Sunday, April 18, 2010

Splitting Wood


A neighbor generously lent me his wood splitter for a few weeks.

Before I could start splitting any wood, I needed to clean up the area where the wood would be stacked.
There were stacks of bricks all around the kiln yard. I had to get more organized!

Hard bricks can always be used someplace, so were stacked together, out of the way. Not really too many of those left. Of the remaining soft bricks, many had dried mortar on them, and there were chunks of the arch. In the right photo, you can see 16 double-paper, grocery bags of soft bricks. The dry mortar just chips a chunk out of the brick when trying to remove it, so those bricks are 'toast', trash, unusable. Unless someone wants to grind them down to grog. A big, labor-intensive job, and only worth it if you can use the grog, as for kiln insulation.
And more trash, like rain-damaged cardboard boxes that used to hold bricks.

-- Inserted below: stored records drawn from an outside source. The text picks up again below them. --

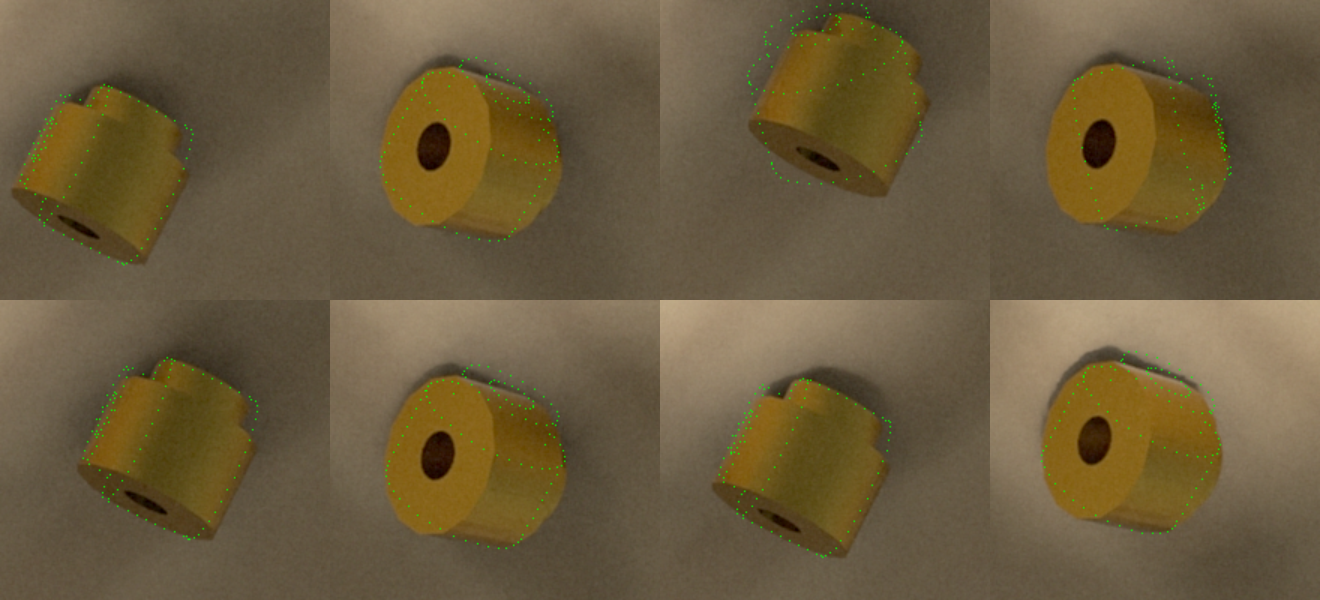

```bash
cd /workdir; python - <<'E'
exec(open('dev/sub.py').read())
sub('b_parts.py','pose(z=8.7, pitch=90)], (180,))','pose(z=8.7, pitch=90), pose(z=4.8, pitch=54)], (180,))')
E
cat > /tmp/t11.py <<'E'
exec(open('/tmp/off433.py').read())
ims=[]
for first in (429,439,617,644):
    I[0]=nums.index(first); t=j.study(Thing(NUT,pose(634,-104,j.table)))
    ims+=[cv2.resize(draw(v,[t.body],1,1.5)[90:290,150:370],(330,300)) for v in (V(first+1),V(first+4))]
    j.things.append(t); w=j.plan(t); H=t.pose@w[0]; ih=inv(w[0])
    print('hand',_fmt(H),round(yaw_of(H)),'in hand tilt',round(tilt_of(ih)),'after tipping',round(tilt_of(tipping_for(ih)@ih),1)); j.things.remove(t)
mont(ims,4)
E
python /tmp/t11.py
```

In the first photo is the result of about an hour-and-a-half of splitting wood.
I stacked it later, and think it is about 1/8 a cord. I need to pick up my pace, and/or find someone to help split wood. I did get an offer from someone, I just find it hard to ask someone to come over to do very hard labor. I have to get past that.
There is a variety of wood that I had accumulated last fall. Already, I've split redwood, fir, oak and pine limbs. Such a variety of wood for the pots. Sometime, it might be useful to fire with just one type of wood, to determine the effects of each wood. This first wood-fire will be using what I have scavenged/saved.